What is the biggest risk of a home equity line of credit?

When you use the equity in your home for a loan, the lender will place a lien on your property, so losing your home is a possibility if you fail to pay back the money you have borrowed.

In some states, a second mortgage such as a home equity loan may be a recourse loan. This means that the lender can also use a range of legal means to collect the outstanding debt that you fail to pay, including garnishing your wages and placing a levy on your bank account. Check this List to see whether a home equity loan in your state is a recourse loan.

What should I watch for with interest rates?

Be wary of a low introductory rate that can make a loan seem very affordable but is different from the APR in your loan agreement. A lender might offer a temporary discounted interest rate as an “introductory rate” that may be lower than the stated APR but then increases at the end of six months.

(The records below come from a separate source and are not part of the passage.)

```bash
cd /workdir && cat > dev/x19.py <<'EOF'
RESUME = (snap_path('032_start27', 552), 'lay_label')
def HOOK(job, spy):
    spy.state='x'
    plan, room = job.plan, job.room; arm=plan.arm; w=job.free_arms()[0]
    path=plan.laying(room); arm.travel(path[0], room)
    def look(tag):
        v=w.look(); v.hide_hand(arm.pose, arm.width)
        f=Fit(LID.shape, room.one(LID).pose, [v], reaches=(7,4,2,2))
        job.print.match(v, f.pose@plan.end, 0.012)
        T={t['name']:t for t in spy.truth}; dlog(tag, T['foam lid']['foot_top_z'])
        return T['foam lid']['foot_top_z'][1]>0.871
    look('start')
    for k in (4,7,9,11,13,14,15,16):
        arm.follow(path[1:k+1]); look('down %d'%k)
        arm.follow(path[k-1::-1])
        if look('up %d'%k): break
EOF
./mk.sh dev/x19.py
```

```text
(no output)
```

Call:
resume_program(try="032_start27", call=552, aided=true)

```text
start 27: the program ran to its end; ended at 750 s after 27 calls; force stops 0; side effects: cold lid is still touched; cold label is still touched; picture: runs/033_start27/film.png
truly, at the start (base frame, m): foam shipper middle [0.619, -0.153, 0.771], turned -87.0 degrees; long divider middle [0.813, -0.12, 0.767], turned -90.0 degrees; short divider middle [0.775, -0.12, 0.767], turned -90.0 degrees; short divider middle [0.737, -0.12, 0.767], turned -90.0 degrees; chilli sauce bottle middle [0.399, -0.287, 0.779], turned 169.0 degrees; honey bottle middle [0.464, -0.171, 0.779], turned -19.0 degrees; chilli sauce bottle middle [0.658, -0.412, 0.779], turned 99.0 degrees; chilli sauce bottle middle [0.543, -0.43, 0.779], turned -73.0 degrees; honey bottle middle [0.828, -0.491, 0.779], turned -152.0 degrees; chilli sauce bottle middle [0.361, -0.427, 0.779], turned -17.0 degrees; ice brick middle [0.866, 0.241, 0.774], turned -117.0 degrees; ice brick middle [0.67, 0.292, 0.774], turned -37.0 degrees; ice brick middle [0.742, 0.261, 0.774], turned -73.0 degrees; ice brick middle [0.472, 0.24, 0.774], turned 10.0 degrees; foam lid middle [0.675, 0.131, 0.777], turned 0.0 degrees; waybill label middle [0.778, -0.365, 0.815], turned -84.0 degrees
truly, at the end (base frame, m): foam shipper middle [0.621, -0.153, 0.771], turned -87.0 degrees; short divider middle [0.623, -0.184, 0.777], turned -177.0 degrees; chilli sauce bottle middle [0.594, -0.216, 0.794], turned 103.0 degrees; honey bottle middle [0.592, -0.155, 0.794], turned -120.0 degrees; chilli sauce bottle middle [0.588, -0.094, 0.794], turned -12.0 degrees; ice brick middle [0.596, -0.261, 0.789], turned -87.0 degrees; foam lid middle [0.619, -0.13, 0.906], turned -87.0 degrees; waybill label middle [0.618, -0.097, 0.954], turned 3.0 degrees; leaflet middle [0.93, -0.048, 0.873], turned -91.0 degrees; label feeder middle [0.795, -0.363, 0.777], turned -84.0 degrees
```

Can I rent out my house if I have a home equity line of credit?

Some lenders require that you live in your home as your primary residence. In these situations, you will not be able to rent it out. Review your loan agreement carefully. In other cases, you may be able to rent out part of your home if you continue to live there.

What if I change my mind after taking out a home equity loan?

If your home is your primary residence, the Truth in Lending Act gives you three days to change your mind for any reason after taking out a home equity loan. Once you inform the lender in writing during the first three days, the lender must refund all fees—including the application and appraisal fees.

I get a lot of offers for financial products. What are some danger signs that can help me to avoid scams?

Whether you are considering a home equity line of credit, reverse mortgage, refinancing, or investing some of your hard-earned cash, unscrupulous marketers may appear on your doorstep or through your networking groups.  The U.S. Securities and Exchange Commission offers advice to seniors on how to avoid investment fraud and scams.

How can I avoid going further into debt?

Remember that you cannot get out of debt by taking on more debt. You need to make a budget and be disciplined about how you spend your money.